Dopo aver riconosciuto il vero padre dall'empatia e dai tratti somatici orientali, instaura con lui un vero rapporto filiale e si rivolge al Tribunale per disconoscere la paternità dell'uomo con cui ha sempre avuto un pessimo rapporto, e che era "costretta" a chiamare papà

All'età di 46 anni si rivolge al Tribunale per disconoscere la paternità dell'uomo che ha sempre dovuto chiamare papà, ma con cui non aveva né un legame biologico né un rapporto affettivo. La sentenza di 'disconoscimento' è stata recentemente pronunciata dal Tribunale in sede collegiale, così come prevede il codice di rito - stante l'importanza della materia trattata-, dal giudice istruttore la dottoressa Sabrina Cicero. La donna è stata patrocinata dall' avvocato Giovanna Augusta de'Manzano, mentre la madre è assistita dall'avvocato Maria Elisabetta Hoenig Pellegrini e il 'patrigno' dall'avvocato Alessandra Lovero, nessuno dei quali si è opposto alla domanda della 46enne.

La storia

Ricostruendo dall'inizio, la protagonista di questa storia viene riconosciuta dalla sola madre, di cui prende il cognome, e nei primi cinque anni di vita viene di fatto cresciuta dai nonni materni.
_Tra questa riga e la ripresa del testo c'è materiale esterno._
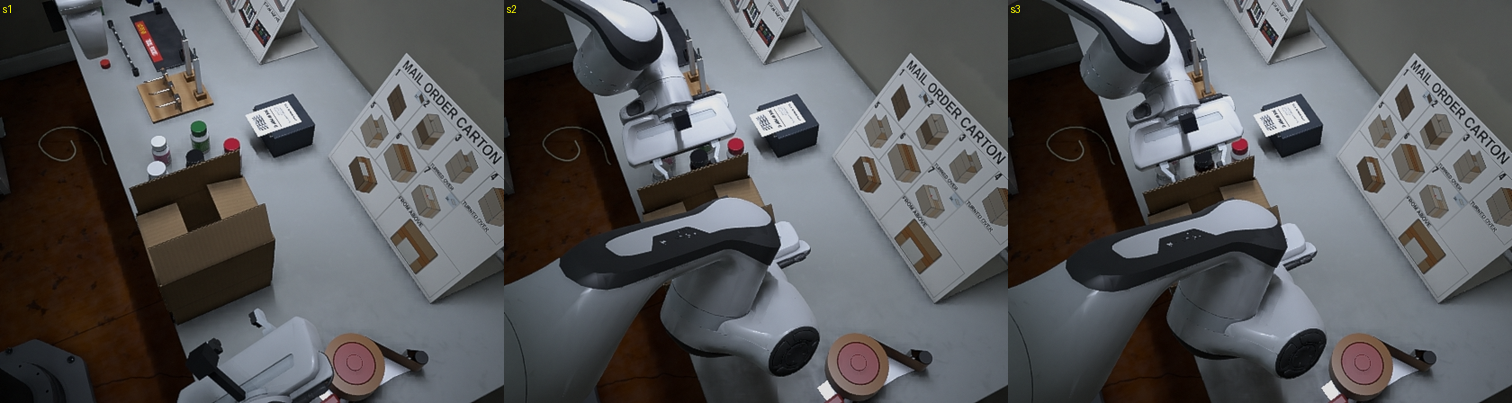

Nel frattempo la mamma ha altri due bambini e, due anni dopo aver partorito il figlio più piccolo, sposa un uomo che riconosce i tre figli, dà loro il suo cognome e li porta tutti a vivere insieme. Trasferimento "forzoso e traumatico" per la figlia maggiore, che si ritrova, di fatto, a vivere con degli estranei. Il rapporto col nuovo 'papà' è pessimo e lei acconsente a chiamarlo così per mera cortesia. Questa persona si rivela anaffettiva e brusca, e, come dichiarato dalla figlia stessa, "spesso alzava le mani su di noi".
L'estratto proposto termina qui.